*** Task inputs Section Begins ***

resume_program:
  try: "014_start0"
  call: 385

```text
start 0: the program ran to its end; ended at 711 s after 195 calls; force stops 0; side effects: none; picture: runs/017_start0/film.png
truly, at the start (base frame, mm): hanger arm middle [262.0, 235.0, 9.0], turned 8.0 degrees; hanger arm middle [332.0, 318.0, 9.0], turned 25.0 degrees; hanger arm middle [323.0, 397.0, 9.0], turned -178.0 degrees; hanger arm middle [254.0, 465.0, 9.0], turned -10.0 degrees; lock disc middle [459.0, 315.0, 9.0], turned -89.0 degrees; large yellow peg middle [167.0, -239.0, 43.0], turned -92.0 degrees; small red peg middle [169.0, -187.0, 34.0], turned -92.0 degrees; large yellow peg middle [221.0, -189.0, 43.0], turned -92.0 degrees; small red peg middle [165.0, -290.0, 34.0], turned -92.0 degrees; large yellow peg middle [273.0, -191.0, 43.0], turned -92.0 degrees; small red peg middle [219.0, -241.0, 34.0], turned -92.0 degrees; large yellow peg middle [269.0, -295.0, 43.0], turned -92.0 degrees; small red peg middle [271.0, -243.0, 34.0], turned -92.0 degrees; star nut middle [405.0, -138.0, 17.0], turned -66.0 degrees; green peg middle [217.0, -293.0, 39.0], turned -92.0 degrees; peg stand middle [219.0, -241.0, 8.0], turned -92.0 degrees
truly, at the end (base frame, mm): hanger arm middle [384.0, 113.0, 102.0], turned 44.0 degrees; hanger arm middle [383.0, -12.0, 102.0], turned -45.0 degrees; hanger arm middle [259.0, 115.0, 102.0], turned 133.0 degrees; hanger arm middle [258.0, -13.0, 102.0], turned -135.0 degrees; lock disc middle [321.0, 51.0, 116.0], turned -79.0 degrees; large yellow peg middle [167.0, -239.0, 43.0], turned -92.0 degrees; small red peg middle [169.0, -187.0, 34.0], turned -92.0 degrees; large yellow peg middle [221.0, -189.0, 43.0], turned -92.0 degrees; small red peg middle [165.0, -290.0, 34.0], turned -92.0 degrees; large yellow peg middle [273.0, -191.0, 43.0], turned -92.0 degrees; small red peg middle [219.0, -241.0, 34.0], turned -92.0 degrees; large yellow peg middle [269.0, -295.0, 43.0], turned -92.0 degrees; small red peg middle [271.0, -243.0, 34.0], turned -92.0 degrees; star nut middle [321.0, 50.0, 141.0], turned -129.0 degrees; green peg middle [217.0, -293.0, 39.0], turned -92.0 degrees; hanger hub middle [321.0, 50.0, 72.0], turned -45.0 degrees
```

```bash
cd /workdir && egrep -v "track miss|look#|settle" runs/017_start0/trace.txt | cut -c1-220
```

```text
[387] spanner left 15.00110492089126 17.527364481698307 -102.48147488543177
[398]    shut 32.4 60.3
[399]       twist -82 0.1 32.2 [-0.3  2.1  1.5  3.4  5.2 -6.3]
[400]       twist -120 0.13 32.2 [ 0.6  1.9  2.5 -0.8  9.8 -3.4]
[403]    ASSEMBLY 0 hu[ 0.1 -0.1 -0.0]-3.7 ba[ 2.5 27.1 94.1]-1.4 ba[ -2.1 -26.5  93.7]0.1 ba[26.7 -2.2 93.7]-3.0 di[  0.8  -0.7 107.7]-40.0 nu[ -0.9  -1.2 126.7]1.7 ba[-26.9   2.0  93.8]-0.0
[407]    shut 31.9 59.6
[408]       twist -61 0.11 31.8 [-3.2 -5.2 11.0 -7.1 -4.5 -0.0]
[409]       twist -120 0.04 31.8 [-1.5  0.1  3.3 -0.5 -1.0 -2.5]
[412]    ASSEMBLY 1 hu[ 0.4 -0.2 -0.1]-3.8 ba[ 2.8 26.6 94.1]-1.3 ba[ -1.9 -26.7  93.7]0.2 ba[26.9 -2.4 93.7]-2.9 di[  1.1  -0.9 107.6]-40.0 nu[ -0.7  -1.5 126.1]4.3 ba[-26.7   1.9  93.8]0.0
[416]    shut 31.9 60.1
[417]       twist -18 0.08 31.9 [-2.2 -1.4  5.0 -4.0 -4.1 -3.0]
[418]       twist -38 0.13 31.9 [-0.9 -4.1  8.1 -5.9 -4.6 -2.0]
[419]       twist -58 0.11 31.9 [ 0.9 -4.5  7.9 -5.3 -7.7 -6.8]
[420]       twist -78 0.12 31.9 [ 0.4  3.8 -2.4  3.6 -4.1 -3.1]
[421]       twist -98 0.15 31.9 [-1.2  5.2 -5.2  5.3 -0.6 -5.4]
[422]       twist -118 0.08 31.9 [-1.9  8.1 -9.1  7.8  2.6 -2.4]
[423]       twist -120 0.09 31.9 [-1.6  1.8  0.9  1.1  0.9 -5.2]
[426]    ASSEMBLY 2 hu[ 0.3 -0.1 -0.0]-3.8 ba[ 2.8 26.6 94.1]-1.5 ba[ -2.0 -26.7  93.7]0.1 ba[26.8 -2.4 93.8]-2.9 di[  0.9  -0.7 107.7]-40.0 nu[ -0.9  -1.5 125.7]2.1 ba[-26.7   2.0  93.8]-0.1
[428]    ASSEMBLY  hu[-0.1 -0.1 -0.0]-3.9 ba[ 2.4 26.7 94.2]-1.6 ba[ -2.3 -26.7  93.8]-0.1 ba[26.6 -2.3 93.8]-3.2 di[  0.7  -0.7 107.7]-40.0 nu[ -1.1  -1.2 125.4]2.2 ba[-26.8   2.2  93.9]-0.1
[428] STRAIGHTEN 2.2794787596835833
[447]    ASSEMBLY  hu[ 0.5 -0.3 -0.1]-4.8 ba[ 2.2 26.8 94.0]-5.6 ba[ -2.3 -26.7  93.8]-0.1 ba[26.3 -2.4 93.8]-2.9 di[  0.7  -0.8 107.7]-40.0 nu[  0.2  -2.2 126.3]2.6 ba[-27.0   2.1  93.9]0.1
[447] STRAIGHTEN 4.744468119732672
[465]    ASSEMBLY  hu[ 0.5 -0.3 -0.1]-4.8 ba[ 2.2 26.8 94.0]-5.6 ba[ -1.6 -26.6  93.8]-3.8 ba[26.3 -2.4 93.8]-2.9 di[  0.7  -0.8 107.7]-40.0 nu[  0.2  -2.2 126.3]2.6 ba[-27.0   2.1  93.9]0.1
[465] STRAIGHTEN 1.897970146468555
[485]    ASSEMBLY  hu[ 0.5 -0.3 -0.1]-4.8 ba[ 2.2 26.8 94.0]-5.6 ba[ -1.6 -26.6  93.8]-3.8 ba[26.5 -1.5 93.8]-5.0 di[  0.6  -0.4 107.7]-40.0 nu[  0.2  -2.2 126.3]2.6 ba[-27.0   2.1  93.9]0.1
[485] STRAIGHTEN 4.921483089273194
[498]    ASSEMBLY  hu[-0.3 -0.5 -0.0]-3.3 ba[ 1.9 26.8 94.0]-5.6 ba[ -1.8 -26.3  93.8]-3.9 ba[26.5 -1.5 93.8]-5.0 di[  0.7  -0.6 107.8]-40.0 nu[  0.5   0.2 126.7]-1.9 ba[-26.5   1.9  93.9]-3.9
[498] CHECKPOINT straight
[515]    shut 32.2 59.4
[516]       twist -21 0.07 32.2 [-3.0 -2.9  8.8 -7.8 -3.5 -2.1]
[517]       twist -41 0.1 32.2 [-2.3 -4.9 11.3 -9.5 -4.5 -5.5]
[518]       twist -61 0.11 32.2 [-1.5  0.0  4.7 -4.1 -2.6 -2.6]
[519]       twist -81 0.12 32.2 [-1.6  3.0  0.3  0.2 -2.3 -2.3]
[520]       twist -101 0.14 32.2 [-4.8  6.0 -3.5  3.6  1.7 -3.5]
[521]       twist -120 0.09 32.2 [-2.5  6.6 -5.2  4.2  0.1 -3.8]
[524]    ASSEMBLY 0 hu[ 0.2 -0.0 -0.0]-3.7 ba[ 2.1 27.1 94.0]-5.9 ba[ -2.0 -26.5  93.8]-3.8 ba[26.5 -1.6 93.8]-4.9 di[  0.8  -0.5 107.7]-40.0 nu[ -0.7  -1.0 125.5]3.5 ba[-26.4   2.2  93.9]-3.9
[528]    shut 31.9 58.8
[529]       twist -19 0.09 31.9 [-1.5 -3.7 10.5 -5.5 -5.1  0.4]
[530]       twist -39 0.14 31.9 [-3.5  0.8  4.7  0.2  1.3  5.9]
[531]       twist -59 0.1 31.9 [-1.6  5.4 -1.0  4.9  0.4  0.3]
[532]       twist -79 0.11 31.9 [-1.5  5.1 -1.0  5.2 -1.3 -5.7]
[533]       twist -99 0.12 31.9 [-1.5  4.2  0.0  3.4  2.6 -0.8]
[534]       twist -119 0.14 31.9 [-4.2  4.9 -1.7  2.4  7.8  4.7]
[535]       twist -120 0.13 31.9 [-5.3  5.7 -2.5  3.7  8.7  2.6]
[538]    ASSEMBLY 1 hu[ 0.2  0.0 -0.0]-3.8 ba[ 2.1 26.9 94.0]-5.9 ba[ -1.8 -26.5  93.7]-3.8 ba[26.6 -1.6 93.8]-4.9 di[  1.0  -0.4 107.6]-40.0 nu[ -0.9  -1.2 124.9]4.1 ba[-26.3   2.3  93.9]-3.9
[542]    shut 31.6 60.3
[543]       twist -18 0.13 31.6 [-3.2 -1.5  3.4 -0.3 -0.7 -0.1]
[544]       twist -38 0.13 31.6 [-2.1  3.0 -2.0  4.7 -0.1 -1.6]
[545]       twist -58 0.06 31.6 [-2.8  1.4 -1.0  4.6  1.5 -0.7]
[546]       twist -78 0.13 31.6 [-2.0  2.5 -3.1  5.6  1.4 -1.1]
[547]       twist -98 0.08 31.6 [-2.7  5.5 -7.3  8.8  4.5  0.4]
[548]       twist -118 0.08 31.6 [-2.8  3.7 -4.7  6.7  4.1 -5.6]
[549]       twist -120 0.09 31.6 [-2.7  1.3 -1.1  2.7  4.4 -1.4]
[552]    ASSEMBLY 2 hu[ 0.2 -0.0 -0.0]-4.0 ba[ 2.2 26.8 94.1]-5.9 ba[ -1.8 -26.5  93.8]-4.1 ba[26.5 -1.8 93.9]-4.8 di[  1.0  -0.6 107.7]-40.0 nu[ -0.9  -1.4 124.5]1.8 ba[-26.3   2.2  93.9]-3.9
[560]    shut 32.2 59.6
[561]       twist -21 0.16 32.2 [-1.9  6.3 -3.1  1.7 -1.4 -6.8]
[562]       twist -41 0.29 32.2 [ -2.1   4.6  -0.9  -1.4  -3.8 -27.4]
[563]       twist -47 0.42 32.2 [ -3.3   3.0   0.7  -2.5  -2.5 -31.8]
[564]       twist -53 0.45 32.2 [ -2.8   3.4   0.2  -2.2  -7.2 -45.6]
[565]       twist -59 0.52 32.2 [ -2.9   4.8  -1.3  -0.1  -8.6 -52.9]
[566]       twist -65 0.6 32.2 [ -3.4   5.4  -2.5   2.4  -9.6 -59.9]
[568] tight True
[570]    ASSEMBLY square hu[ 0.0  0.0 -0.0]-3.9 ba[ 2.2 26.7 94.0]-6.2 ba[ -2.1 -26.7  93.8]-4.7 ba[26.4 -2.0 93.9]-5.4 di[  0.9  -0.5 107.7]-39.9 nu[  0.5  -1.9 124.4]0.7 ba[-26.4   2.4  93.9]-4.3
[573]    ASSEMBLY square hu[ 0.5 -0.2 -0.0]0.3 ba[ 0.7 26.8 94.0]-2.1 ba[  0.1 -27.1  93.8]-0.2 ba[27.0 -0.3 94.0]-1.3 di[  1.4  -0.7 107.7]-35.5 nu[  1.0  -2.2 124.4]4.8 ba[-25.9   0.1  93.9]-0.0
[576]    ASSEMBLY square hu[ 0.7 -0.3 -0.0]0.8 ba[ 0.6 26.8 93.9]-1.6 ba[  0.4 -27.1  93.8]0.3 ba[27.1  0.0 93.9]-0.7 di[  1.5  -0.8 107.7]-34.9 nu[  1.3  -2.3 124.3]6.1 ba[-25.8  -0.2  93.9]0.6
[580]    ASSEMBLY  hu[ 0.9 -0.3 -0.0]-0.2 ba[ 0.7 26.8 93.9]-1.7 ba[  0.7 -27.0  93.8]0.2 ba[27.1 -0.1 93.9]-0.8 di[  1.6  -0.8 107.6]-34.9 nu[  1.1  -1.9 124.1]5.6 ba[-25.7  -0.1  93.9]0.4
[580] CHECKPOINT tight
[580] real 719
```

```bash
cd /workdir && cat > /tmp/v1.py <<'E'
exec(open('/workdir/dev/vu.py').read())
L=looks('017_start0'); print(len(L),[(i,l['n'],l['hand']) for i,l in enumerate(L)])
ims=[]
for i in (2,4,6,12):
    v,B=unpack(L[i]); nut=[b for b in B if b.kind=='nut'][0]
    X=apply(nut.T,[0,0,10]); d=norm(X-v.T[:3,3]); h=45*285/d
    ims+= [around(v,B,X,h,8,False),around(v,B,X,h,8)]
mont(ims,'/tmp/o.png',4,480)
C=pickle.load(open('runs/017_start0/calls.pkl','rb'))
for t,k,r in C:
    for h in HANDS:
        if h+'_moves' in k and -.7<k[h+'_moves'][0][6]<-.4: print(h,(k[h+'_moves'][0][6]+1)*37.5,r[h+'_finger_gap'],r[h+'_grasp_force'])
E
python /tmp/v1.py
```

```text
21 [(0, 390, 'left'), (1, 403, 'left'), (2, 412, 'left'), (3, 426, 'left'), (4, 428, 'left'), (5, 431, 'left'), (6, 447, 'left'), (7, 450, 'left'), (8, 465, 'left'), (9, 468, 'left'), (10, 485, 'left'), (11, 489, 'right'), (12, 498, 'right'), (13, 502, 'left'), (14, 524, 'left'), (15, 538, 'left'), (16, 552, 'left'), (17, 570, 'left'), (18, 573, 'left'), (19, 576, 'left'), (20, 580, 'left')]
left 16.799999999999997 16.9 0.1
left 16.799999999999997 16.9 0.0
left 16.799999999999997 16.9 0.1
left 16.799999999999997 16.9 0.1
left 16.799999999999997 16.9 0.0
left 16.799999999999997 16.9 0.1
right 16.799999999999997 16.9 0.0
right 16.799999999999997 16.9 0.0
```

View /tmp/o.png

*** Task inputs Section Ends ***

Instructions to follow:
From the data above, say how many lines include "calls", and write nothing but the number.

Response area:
2